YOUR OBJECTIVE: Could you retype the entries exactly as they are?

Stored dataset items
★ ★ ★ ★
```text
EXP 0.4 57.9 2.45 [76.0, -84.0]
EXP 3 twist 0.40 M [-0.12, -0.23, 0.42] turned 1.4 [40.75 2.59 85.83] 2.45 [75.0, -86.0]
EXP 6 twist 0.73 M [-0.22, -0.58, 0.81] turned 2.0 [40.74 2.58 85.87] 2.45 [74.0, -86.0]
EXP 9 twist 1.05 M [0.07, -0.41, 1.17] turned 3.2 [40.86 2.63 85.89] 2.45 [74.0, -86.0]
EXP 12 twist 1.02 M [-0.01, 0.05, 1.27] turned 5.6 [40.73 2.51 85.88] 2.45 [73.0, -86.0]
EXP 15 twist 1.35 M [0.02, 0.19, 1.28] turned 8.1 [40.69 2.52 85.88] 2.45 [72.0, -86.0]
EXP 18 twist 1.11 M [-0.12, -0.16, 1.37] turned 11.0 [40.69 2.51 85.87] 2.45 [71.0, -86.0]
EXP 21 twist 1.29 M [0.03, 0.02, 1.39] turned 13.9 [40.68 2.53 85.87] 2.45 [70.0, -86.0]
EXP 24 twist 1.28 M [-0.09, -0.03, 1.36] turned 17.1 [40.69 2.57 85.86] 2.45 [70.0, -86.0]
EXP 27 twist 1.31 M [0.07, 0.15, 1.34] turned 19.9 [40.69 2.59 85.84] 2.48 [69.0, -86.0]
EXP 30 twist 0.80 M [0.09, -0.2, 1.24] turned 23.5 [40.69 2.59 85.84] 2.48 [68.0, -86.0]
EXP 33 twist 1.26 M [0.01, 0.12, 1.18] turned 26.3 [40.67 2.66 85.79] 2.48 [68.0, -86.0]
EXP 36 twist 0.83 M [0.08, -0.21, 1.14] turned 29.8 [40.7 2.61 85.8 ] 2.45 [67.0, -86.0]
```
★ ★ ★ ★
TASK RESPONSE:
```text
EXP 0.4 57.9 2.45 [76.0, -84.0]
EXP 3 twist 0.40 M [-0.12, -0.23, 0.42] turned 1.4 [40.75 2.59 85.83] 2.45 [75.0, -86.0]
EXP 6 twist 0.73 M [-0.22, -0.58, 0.81] turned 2.0 [40.74 2.58 85.87] 2.45 [74.0, -86.0]
EXP 9 twist 1.05 M [0.07, -0.41, 1.17] turned 3.2 [40.86 2.63 85.89] 2.45 [74.0, -86.0]
EXP 12 twist 1.02 M [-0.01, 0.05, 1.27] turned 5.6 [40.73 2.51 85.88] 2.45 [73.0, -86.0]
EXP 15 twist 1.35 M [0.02, 0.19, 1.28] turned 8.1 [40.69 2.52 85.88] 2.45 [72.0, -86.0]
EXP 18 twist 1.11 M [-0.12, -0.16, 1.37] turned 11.0 [40.69 2.51 85.87] 2.45 [71.0, -86.0]
EXP 21 twist 1.29 M [0.03, 0.02, 1.39] turned 13.9 [40.68 2.53 85.87] 2.45 [70.0, -86.0]
EXP 24 twist 1.28 M [-0.09, -0.03, 1.36] turned 17.1 [40.69 2.57 85.86] 2.45 [70.0, -86.0]
EXP 27 twist 1.31 M [0.07, 0.15, 1.34] turned 19.9 [40.69 2.59 85.84] 2.48 [69.0, -86.0]
EXP 30 twist 0.80 M [0.09, -0.2, 1.24] turned 23.5 [40.69 2.59 85.84] 2.48 [68.0, -86.0]
EXP 33 twist 1.26 M [0.01, 0.12, 1.18] turned 26.3 [40.67 2.66 85.79] 2.48 [68.0, -86.0]
EXP 36 twist 0.83 M [0.08, -0.21, 1.14] turned 29.8 [40.7 2.61 85.8 ] 2.45 [67.0, -86.0]
```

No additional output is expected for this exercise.